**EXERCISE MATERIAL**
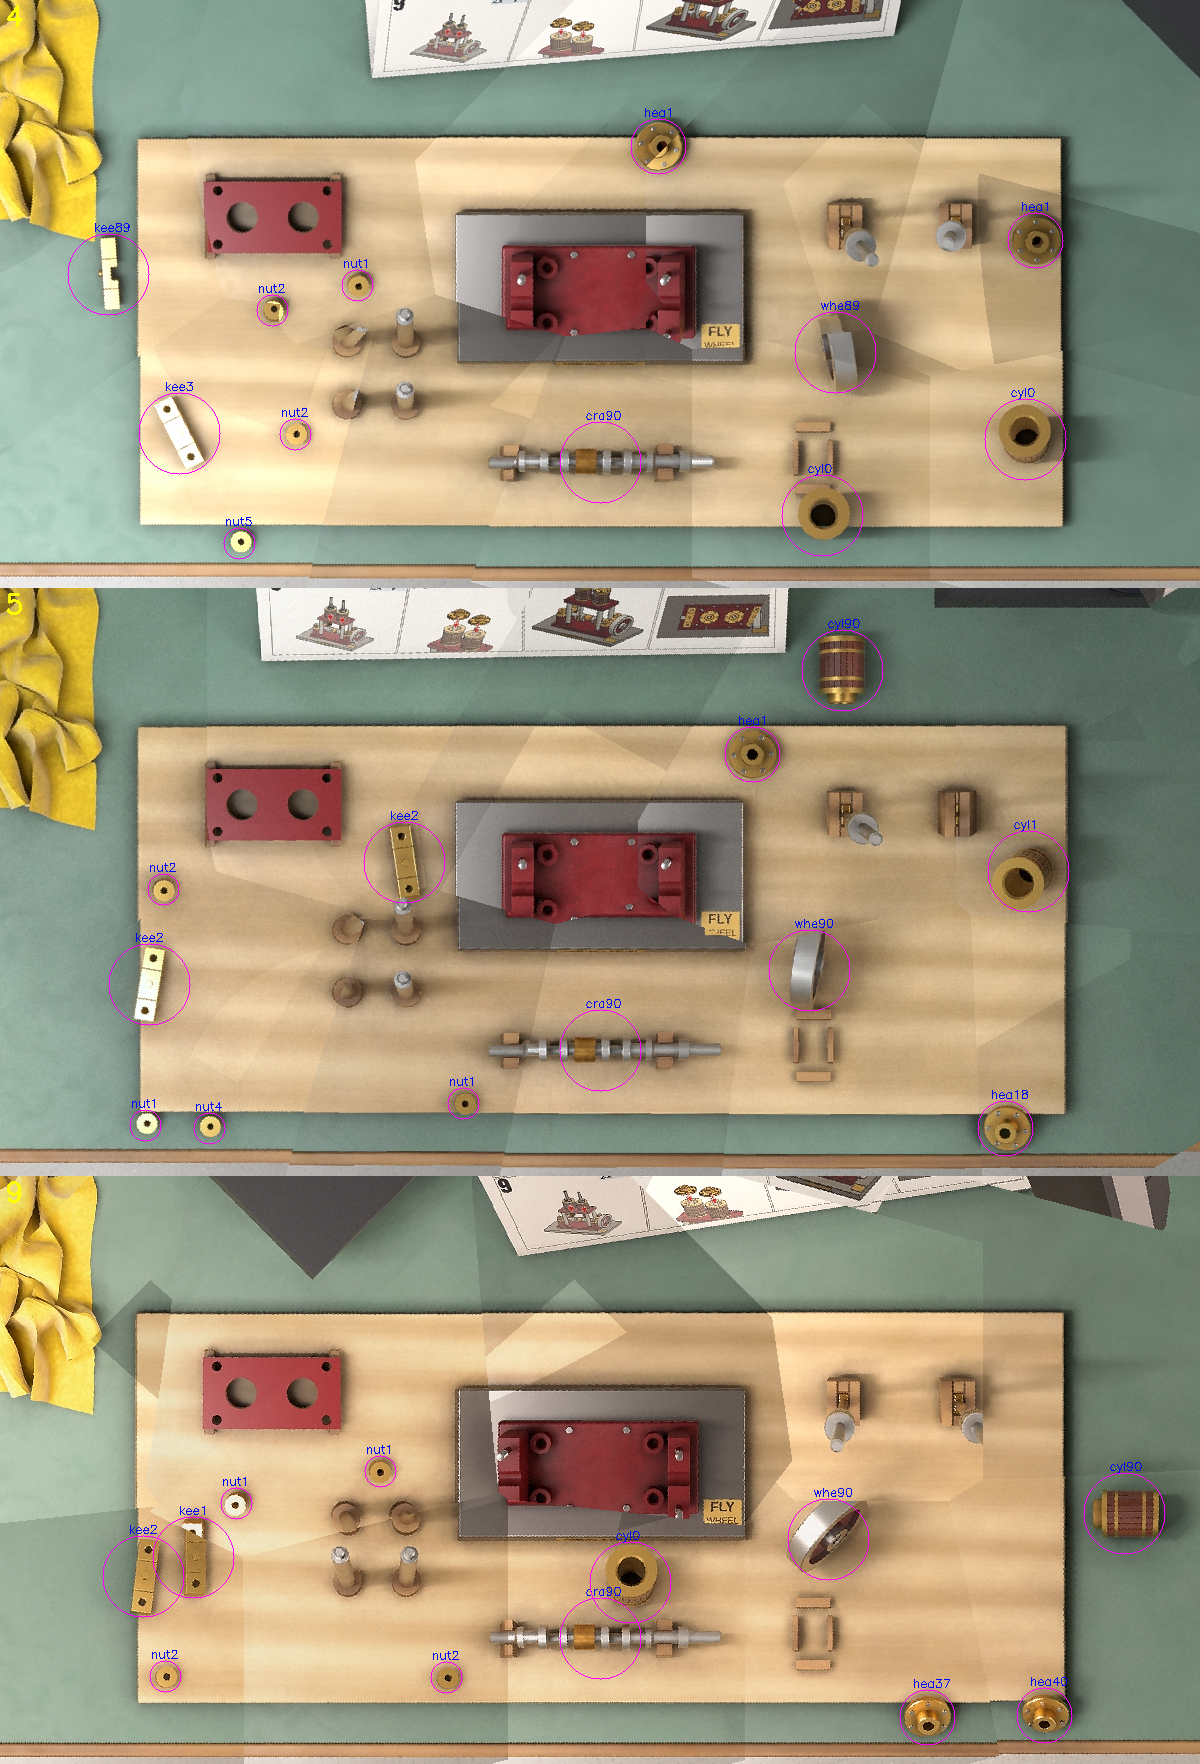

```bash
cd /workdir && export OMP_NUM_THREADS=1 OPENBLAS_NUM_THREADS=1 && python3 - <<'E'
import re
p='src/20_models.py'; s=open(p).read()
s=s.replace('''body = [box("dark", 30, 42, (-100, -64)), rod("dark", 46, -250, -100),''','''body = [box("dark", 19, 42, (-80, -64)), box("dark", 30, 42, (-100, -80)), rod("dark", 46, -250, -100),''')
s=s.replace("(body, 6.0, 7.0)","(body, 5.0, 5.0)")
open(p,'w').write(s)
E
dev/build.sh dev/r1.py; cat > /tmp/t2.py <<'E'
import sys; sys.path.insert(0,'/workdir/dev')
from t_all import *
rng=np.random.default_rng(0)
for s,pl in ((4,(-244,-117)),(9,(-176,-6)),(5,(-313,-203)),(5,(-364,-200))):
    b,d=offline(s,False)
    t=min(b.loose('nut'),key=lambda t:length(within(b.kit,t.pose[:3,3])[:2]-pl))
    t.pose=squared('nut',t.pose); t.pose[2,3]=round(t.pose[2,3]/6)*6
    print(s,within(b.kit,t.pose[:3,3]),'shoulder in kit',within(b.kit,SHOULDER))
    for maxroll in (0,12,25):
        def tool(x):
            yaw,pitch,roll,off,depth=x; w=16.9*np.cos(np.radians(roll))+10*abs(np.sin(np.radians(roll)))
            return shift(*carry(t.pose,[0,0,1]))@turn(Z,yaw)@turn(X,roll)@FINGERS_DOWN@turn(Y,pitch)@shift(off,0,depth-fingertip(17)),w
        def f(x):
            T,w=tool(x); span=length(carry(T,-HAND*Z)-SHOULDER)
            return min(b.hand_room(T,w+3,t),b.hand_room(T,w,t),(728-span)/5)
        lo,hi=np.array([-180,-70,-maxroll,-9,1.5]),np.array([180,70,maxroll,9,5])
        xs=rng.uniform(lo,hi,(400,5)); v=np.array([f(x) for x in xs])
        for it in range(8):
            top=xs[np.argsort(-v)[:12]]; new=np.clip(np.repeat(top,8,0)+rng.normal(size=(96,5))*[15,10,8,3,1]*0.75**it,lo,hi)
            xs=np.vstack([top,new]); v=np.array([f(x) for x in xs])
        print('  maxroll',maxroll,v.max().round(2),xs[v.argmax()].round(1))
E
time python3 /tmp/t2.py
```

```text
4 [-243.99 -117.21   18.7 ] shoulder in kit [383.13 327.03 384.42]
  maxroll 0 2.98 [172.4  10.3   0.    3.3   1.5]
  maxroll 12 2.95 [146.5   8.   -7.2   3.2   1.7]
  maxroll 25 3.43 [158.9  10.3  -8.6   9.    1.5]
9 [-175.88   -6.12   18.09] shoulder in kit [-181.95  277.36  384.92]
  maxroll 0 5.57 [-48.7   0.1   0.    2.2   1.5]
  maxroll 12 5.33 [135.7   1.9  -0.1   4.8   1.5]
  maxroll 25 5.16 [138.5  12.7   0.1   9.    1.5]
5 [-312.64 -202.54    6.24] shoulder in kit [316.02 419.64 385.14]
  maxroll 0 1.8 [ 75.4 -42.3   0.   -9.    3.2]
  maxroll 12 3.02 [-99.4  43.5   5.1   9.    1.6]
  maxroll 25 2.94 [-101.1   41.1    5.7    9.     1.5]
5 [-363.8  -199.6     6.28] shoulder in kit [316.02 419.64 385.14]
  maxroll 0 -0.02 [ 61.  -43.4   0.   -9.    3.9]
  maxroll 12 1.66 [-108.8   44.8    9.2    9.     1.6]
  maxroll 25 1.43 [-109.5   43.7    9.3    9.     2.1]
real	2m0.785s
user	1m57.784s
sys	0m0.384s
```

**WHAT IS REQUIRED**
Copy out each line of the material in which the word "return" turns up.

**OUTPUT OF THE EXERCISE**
            return shift(*carry(t.pose,[0,0,1]))@turn(Z,yaw)@turn(X,roll)@FINGERS_DOWN@turn(Y,pitch)@shift(off,0,depth-fingertip(17)),w
            return min(b.hand_room(T,w+3,t),b.hand_room(T,w,t),(728-span)/5)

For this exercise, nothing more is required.